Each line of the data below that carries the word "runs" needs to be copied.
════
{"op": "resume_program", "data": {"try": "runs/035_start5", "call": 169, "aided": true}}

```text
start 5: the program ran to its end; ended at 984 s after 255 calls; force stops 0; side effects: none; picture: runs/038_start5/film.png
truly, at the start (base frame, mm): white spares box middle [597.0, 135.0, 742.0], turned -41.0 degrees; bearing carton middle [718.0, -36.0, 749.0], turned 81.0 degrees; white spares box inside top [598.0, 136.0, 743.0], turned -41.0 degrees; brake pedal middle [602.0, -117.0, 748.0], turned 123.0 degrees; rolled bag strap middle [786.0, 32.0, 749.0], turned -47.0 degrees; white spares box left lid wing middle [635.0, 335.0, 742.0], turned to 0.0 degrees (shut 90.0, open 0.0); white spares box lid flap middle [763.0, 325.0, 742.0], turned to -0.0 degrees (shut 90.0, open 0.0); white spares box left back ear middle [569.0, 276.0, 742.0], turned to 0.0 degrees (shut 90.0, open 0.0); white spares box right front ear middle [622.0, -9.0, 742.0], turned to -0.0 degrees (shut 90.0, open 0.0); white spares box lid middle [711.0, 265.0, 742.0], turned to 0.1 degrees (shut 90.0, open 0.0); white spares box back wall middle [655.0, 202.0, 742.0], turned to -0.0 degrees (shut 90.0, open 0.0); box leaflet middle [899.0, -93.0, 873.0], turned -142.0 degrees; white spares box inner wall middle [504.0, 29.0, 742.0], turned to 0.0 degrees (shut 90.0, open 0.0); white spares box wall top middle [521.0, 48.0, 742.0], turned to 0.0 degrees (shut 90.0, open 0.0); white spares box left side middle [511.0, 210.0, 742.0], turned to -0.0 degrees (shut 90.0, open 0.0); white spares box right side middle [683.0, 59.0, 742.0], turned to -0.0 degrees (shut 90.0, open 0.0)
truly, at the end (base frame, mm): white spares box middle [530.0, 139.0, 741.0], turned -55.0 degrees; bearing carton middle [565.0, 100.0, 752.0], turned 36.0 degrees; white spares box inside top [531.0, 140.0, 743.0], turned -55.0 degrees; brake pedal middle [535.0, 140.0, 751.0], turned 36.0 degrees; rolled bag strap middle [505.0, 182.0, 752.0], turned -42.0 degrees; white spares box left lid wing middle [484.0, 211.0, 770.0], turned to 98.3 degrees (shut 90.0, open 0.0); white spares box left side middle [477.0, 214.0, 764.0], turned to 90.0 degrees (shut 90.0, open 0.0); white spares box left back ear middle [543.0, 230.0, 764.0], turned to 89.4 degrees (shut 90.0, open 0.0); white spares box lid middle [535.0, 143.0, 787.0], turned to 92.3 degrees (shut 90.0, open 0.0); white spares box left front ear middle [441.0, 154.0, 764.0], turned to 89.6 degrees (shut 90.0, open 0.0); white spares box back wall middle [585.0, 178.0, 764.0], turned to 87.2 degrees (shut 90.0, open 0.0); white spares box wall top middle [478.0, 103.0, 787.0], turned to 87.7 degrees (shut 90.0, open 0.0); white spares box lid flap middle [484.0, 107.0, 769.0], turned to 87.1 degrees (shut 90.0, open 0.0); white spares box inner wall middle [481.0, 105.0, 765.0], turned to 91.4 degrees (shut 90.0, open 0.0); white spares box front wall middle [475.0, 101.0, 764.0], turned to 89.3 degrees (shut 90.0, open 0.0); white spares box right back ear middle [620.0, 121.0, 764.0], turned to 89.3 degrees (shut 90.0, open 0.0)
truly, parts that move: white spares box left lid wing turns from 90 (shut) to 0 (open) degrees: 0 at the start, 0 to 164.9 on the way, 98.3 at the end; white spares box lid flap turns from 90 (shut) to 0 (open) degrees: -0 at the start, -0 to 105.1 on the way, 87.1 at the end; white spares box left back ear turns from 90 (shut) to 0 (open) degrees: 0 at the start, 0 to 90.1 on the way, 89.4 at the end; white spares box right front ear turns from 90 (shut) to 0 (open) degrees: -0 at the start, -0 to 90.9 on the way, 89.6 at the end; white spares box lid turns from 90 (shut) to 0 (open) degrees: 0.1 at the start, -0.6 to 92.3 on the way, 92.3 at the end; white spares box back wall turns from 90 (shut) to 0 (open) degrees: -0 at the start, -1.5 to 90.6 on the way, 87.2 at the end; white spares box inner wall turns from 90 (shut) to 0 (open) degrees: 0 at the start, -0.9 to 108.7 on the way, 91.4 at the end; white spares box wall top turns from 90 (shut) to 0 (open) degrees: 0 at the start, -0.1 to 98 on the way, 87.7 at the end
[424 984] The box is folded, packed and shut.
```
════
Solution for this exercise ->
{"op": "resume_program", "data": {"try": "runs/035_start5", "call": 169, "aided": true}}
start 5: the program ran to its end; ended at 984 s after 255 calls; force stops 0; side effects: none; picture: runs/038_start5/film.png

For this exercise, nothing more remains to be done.